When it comes to what we wear, I’m all about camouflage. You can find these camo pants I’m currently loving here as well as a camo skirt I just added to my wishlist here. Creatively though, I don’t want to camouflage myself or be afraid of being seen. But the truth is that fear is something I struggle with daily, and I know lots of other creatives struggle with it as well.
Shop The Look
While visiting bookstores across the country, I had the opportunity to talk to many aspiring authors and other artists. In North Carolina, one writer admitted to me that the thought of people reading her work makes her want to throw up. She said that a friend has had her unpublished manuscript for three months and she’s felt sick the entire time. “I’m still barely eating,” she told me.
It can be terrifying to put your creative work out there for several reasons. In a lot of ways what you create feels like an extension of who you are and we all have an innate desire to be liked and to fit in; rejection of our work, can often feel like a personal rejection. As a society we also judge creative work AND we share that judgement with all of our friends and often blast it over social media.
This can be wonderful…when people like our work. But I’ve seen bloggers rip apart writers and other creatives whose work they don’t like, and while I haven’t personally experienced that yet, I know at some point in my career I will. If you put out enough work and it reaches enough people, there will be plenty who don’t like it.
So what are we to do about this? Not put our work out there? I’m not going to lie, I’ve thought about this so many times over the course of my life.
Creating something is magical. Releasing it is vulnerable.
And vulnerability is an uncomfortable feeling, even though it’s is one of the keys to happiness. (What a strange, paradoxical world, isn’t it?!)
Just the other month when Waiting at Hayden’s was about to be released, I thought about shelving it and living a life where I just created the work for my own enjoyment.
There are days I still think this might be a good solution.
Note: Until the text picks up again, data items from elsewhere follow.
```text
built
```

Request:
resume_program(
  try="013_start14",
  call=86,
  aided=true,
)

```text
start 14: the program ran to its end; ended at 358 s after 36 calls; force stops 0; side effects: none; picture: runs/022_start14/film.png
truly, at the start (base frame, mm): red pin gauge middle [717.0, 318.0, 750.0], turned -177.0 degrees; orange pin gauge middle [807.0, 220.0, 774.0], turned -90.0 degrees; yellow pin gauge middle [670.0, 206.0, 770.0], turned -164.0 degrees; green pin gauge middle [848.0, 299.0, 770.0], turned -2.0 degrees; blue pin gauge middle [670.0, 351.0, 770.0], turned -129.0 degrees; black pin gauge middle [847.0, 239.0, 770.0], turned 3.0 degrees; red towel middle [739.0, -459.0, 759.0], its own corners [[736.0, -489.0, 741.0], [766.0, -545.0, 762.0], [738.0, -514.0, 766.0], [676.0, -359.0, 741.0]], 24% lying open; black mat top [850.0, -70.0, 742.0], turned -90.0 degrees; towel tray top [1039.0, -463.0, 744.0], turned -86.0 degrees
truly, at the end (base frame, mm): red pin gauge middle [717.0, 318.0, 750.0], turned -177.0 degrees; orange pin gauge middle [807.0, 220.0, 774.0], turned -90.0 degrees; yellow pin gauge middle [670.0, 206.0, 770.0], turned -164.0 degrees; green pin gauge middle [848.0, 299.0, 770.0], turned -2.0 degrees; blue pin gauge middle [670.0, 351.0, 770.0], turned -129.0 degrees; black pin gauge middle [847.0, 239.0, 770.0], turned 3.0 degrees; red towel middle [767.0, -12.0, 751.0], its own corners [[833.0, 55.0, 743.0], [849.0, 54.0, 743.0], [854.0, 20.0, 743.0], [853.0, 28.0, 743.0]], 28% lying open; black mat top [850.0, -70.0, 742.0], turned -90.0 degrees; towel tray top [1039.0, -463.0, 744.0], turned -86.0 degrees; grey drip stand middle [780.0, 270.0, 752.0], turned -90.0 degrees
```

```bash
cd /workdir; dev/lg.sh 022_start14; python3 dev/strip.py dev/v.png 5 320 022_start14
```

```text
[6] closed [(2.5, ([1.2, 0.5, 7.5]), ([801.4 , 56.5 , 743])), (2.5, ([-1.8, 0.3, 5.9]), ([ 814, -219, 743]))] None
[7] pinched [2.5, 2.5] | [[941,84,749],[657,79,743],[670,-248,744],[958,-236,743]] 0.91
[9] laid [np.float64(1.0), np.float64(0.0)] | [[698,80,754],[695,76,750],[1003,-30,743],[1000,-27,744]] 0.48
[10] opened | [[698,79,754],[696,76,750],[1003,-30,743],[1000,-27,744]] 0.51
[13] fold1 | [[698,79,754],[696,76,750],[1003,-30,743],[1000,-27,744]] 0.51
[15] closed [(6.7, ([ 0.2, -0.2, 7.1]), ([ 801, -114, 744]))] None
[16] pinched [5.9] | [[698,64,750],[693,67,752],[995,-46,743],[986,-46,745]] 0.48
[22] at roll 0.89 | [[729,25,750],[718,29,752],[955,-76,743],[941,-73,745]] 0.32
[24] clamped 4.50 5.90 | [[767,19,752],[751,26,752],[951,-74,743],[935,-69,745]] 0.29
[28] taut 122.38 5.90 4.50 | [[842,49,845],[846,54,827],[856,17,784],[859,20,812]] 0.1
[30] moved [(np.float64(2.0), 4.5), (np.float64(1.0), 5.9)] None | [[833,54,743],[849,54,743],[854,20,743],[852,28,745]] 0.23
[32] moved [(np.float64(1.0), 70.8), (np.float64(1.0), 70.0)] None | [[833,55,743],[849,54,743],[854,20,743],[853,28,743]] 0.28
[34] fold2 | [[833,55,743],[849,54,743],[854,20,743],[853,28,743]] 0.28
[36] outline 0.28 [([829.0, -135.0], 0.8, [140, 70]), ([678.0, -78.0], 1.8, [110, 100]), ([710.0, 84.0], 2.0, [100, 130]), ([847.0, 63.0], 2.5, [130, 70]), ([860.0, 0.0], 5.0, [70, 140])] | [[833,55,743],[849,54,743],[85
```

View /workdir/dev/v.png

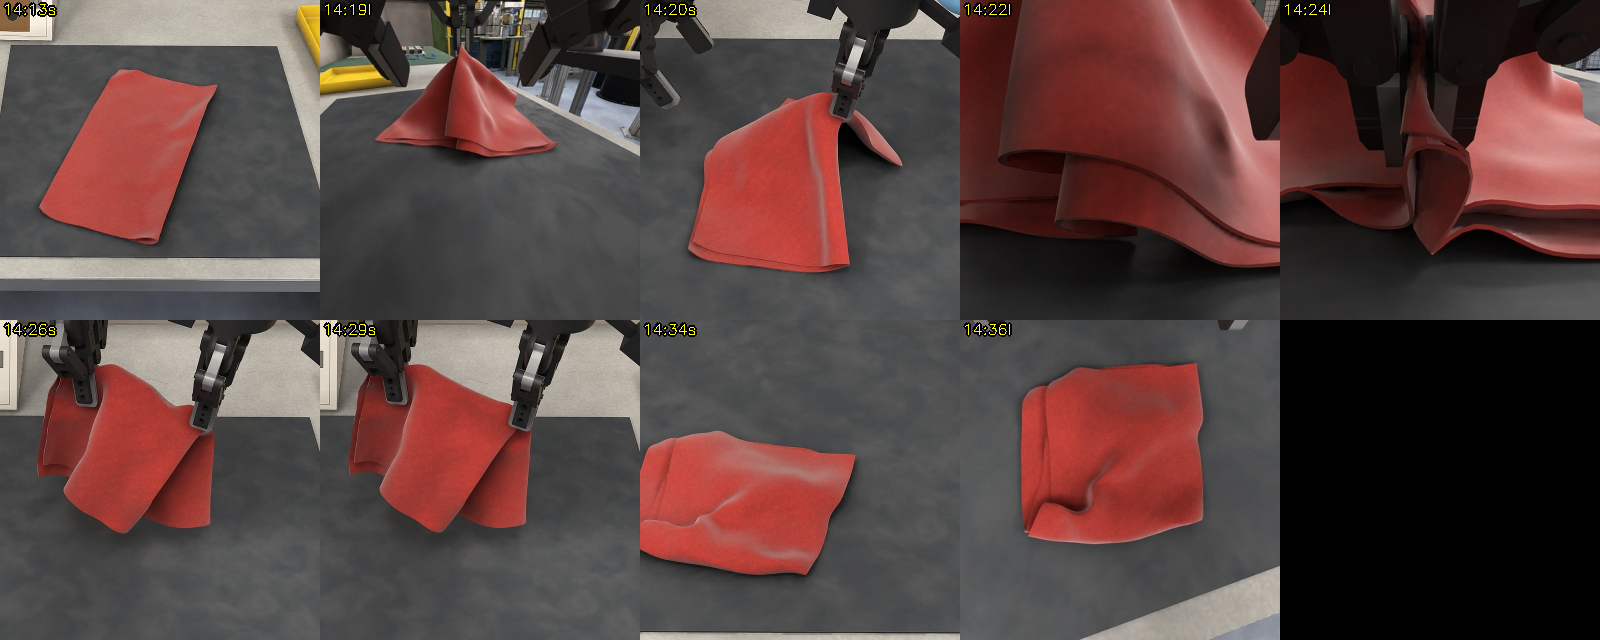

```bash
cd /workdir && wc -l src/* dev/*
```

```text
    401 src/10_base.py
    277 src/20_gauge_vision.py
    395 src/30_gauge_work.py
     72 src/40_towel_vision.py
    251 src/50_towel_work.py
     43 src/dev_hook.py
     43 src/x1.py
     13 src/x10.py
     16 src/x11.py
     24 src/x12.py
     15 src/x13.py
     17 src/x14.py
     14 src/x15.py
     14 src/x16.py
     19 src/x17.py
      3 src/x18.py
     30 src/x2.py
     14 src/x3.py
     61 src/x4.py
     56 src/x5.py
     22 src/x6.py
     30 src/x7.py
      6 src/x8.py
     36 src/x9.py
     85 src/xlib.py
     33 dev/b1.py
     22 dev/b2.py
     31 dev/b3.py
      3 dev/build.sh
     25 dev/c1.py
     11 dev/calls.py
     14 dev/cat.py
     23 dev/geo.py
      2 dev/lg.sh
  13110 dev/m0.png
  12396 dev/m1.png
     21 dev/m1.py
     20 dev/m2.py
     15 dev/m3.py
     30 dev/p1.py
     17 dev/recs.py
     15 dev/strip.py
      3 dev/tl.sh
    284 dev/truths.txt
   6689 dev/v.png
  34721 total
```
But then there are days where I think of how different my life would be if Liane Moriary, whose book Nine Perfect Strangers just hit shelves, or Emily Giffin, who recently published All We Ever Wanted had shelved their manuscripts because they were afraid of being torn apart. Those books wouldn’t have reached me. And I love their stories! I’ve been influenced by their stories. I’ve up and changed my life because of Nicholas Sparks’ books and because of screenwriter Nancy Meyers’ movies. How they lived their lives, affected the direction of mine. Because they weren’t afraid of being seen. Or maybe they were afraid, but they put their work out there anyway.
I have so much more respect for anyone who releases anything creatively at this stage in my life. I will never post a bad review, because I wish we lived in a world where people could express their creativity and if it wasn’t liked, it just wouldn’t rise to the top; it wouldn’t be made fun of or publicly shamed.
But that is the way it is. At least currently.
I’ve tried to work on changing myself. To be better at viewing the work as not an extension of who I am. But it is…sort of. I’m not sure I’ll ever get around that. And I don’t necessarily want to be a person with too thick of skin, because I want to remain sensitive. My sensitivity is part of how I’m able to tell stories. But I can change my focus. And I think as creatives that’s what we need to do. We can concentrate on the stories we’re telling, and remove our focus from how they’re received, unless of course, we’re using that knowledge to keep growing as storytellers.
The world needs stories! And if you’re reading this post, there’s probably something inside you that needs to tell them. I hope you camouflage your look, but not your voice, and continue to.